Forrest in den Otway Ranges

 
Donnerstag, 9. Oktober 2008

Infos zum Tage:

Otway Nationalpark:
Dies ist eine bewaldete Küstengebirgskette mit bis zu 600 Meter aufragenden Bergen. Die dominierenden Bäume sind Eukalyptus und Farnbäume, die mich immer wieder sehr beeindrucken. Am Ende der Bergkette befindet sich das Cape Otway Lighthouse, welches 1848 von Sträflingen aus Sandsteinen erbaut wurde. Seitdem ist es ohne Unterbrechung in Betrieb.

Otway Fly:
Dies ist ein 600 Meter langer Weg aus Stahl in einer durschnittlichen Höhe von 25 Metern über dem Waldboden. In der Mitte befindet sich ein Turm, von dem man einen Überblick über den Wald und die Stahlkonstruktion erhält. Die Konstruktion soll, laut Webseite Windstärken bis zu 280 km/h widerstehen.

Platypus (Schnabeltier):
Diese Tiere sind in Ostaustralien, einschließlich Tasmanien zu finden. Sie leben in Ufernähe von Seen und Flüssen, in Sümpfen und Lagunen. Sie sind dämmerungsaktiv, weshalb man sie nur am Morgen und am späten Nachmittag schwimmend und tauchend (bis zu 2 Minuten) bei der Nahrungssuche beobachten kann. Auf ihrem Speiseplan stehen Würmer, Schnecken, Muscheln, Krebse, Insektenlarven, Fische. Wohnen tun sie in langen Gängen, die sie in die Ufer gegraben haben. Ihre Feinde sind Greifvögel. Das Besondere am Schnabeltier ist, dass das Weibchen Eier legt und die Jungen nach dem Schlüpfen mit Milch säugt.
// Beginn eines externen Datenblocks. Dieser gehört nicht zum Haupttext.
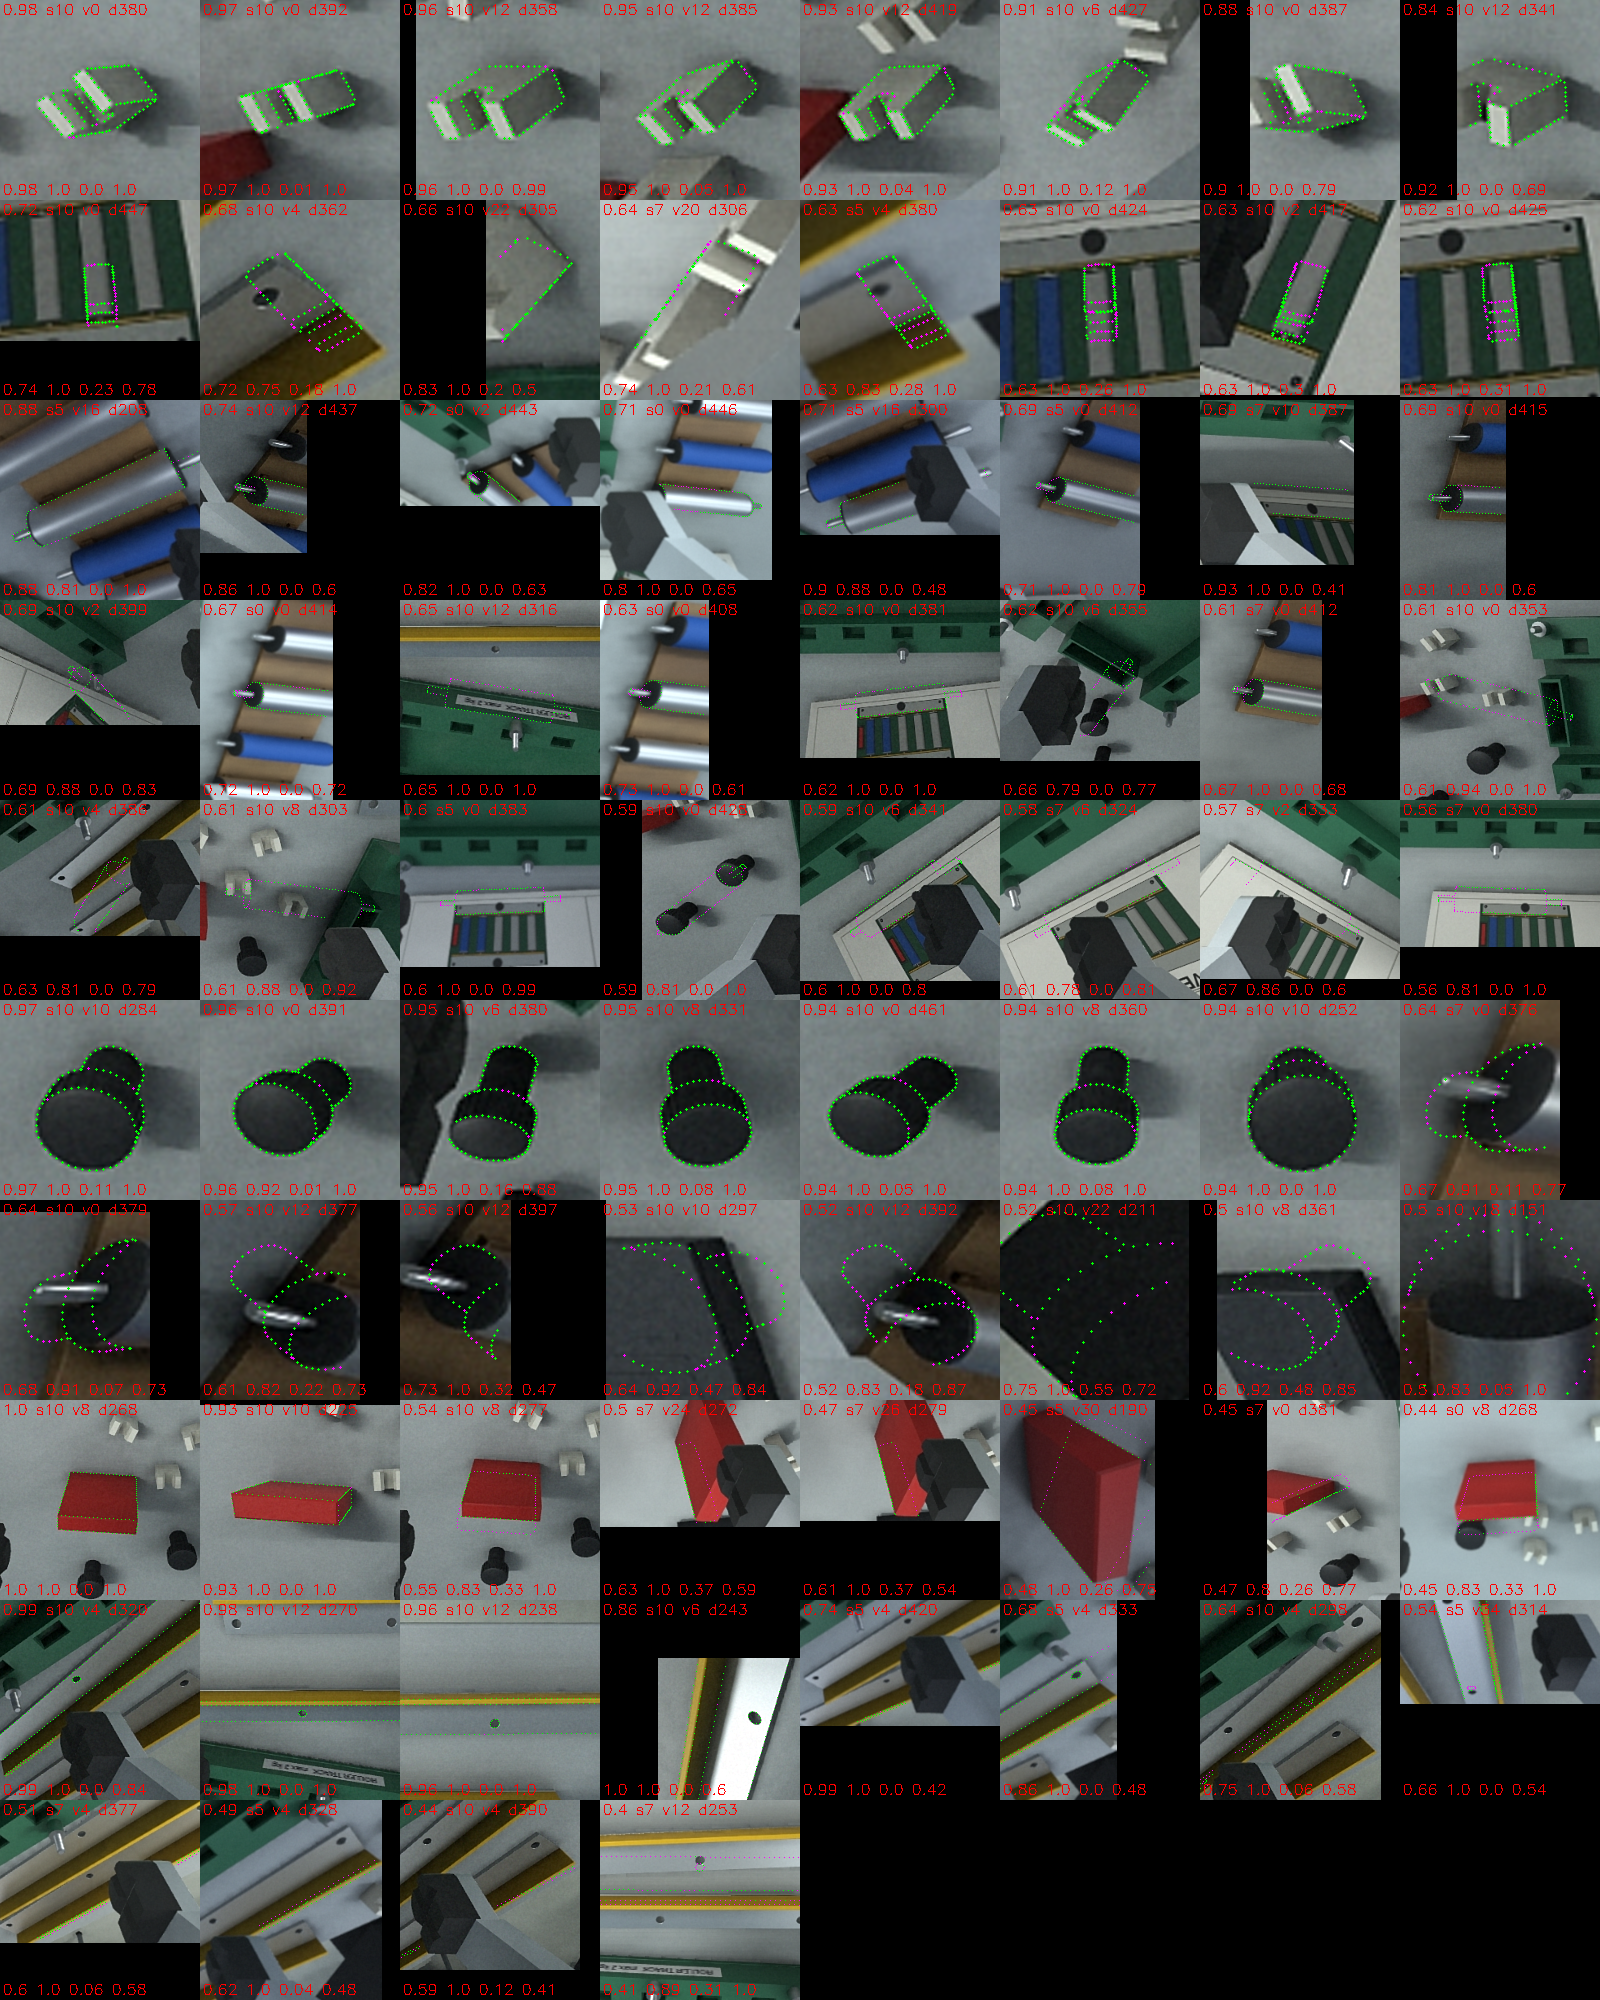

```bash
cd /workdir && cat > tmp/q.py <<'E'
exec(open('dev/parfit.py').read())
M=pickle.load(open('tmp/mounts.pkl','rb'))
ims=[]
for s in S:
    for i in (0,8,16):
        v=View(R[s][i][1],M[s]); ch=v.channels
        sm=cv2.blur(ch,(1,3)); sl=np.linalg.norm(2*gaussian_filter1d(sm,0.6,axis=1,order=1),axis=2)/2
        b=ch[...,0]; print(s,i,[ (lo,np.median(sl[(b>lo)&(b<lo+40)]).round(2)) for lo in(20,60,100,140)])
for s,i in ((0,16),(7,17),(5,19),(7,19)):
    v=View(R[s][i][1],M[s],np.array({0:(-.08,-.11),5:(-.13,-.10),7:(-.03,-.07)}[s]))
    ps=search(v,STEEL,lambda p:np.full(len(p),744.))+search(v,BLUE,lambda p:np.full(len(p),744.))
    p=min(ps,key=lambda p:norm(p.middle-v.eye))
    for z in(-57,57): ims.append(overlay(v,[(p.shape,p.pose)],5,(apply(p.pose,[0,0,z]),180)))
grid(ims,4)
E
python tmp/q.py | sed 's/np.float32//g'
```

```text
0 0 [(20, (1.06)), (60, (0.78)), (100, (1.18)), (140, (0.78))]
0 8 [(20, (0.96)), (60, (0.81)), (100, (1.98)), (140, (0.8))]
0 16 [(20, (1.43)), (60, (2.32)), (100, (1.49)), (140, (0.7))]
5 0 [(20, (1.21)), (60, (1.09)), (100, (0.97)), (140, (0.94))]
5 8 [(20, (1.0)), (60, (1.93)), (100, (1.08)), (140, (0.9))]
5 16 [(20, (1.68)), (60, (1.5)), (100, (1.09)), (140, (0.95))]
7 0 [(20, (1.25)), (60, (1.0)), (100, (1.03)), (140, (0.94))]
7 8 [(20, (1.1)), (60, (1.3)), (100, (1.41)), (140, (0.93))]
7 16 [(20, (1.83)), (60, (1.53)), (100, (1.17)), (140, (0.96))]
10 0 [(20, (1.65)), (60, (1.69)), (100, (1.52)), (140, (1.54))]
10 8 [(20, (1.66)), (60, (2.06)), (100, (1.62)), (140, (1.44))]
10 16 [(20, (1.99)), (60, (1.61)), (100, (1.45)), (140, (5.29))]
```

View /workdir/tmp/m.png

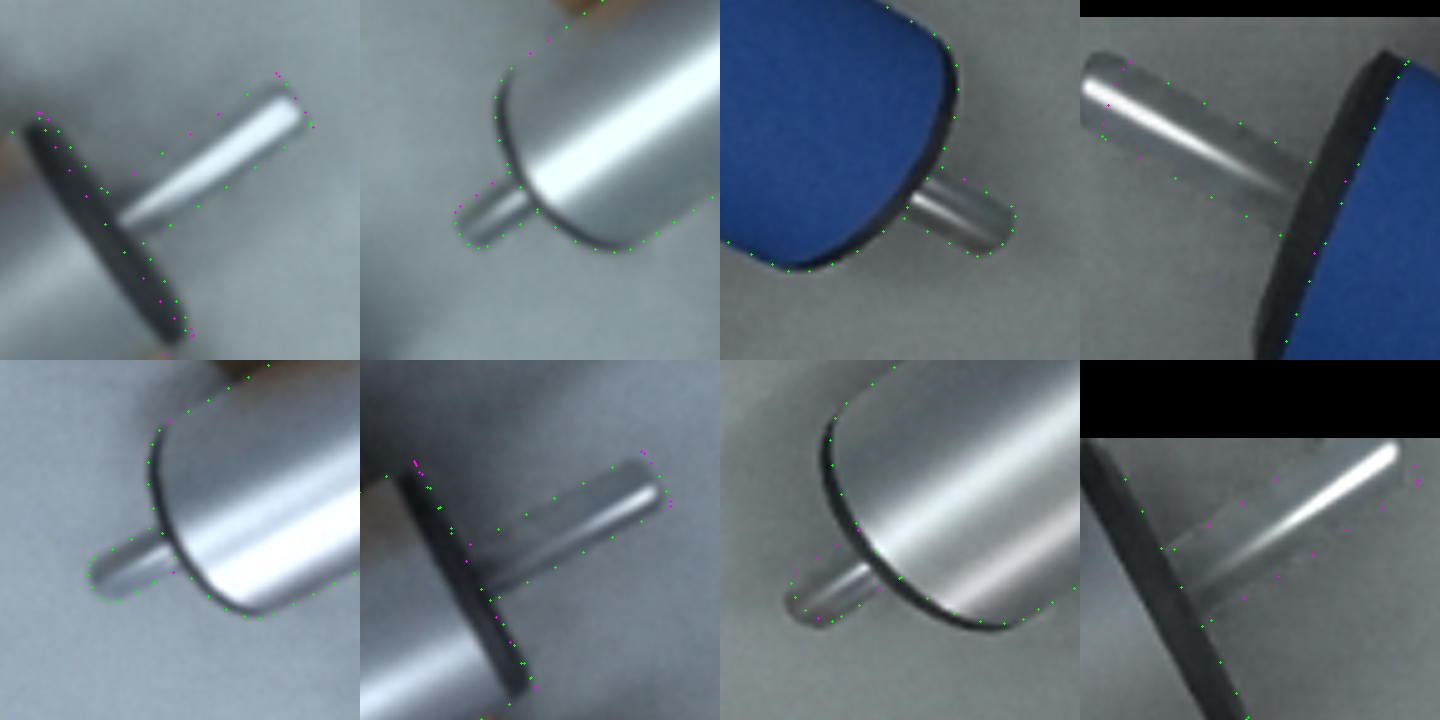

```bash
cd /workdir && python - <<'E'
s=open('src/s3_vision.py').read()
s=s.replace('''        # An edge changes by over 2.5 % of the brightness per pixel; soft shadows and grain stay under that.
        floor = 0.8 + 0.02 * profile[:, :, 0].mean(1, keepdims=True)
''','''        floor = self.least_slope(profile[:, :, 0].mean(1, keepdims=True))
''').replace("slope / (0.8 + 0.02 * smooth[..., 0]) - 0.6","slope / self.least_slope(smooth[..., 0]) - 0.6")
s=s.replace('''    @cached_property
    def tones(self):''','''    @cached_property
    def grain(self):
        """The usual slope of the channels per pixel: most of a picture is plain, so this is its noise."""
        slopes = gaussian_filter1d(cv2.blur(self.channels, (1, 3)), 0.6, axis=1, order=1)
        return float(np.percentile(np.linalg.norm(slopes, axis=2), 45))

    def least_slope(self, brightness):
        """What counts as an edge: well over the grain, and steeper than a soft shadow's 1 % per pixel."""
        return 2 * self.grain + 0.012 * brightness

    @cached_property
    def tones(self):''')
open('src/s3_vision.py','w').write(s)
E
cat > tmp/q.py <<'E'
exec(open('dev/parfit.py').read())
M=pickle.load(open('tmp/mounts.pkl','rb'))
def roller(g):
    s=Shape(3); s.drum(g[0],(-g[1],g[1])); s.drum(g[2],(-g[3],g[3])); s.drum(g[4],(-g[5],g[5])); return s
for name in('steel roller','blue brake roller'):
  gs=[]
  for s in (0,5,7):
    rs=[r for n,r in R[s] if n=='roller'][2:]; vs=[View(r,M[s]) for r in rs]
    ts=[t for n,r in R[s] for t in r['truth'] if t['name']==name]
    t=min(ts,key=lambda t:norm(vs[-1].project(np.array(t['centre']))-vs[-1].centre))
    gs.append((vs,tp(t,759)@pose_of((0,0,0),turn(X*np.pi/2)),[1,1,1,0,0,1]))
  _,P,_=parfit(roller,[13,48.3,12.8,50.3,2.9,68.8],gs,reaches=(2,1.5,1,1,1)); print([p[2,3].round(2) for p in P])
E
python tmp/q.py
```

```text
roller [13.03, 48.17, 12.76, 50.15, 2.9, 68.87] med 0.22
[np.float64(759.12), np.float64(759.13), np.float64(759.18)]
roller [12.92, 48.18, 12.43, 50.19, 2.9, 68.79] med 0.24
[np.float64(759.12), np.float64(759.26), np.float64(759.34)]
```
Die Eier werden ca.10 Tage bebrütet und 100 Tage gesäugt. Nach ca. 4 Monaten verlassen die Jungen den Bau. Die Lebensdauer von Schnabeltieren beträgt ungefähr 12 Jahre und seit 1904 steht das Tier unter Naturschutz, früher wurde es wegen seines Fells gejagt.

Elizabeth Lake:
Dieser See, in der Nähe des Ortes Forrest in den Otways gelegen, entstand 1953, als nach schweren Regenfällen Felsen und Erde in den Barwon River purzelten und so wurde in einem abgelegenen, bewaldeten Seitental dieser See gebildet. Der See ist umgeben von Wald und im See sieht man noch die Baumstümpfe herausragen. Er liegt sehr einsam, weshalb sich hier auch Schnabeltiere ansiedelten.

 
Otway National Park
Unsere Ziele heute: Otway Fly & Triplet Falls, Forrest & Lake Elizabeth
 
Unser letzter Urlaubstag war angebrochen. Wir packten unsere sieben Sachen und starteten in Richtung unseres letzten Domizils, namens Forrest in den Otways. Auf dem Weg dorthin stoppten wir an den Triplet Falls. Aber halt, zuerst tankte John und dabei entdeckten wir in Lavers Hill eine Fütterungsstelle für Papageien, die davor sogar Schlange standen.
 
In Lavers Hill
King Parrots (Königssittiche)
Papageienfütterungsstelle neben der Poststelle
King Parrots streiten sich um die besten Happen
 
Auf dem Parkplatz befand sich außer uns kein Auto, wir waren also ganz alleine. Auf einem zwei Kilometer langen Rundweg, läuft man durch dichten Regenwald, in dem unter anderem Eukalyptusbäume, "Myrtle Beech" (Myrten-Südbuche), "Mountain Ash" (Königs-Eukalyptus) und Farnbäume wuchsen, zu einem idyllisch gelegenen Wasserfall. Der Weg war sehr gut angelegt, mit Gitterrost über matschigen Stellen.
 
Riesenfarn
Triplet Falls
Triplet Falls. Ich bin immer besonders von den Farnbäumen begeistert. So ein Wald sieht für mich wie ein Märchenwald aus
 
Anschließend ging es zum benachbarten Otway Fly. Dies ist ein 60 Meter langer Walkway, 25 Meter über dem Boden angelegt (siehe gelbes Kästchen oben). Es ist sehr beeindruckend auf halber Höhe der Riesenbäume zu wandern und über den Baumkronen der Farnbäume. Sandra, die dies schon ein paarmal mit Besuch angesehen hatte, setzte sich derweil lesend in das angrenzende Bistro, welches wir anschließend auch besuchten.
 
Otway Fly
Otway Fly

Otway Fly

Otway Fly
Otway Fly
Wattle?
Eukalyptusbaum verliert seine Rinde
 

Nun fuhren wir nach Forrest und bezogen unser Ti Tree Cottage. Die Hütte ist gemütlich eingerichtet, zu meiner Freude entdeckte ich gleich zwei Papageien in Nachbars Garten.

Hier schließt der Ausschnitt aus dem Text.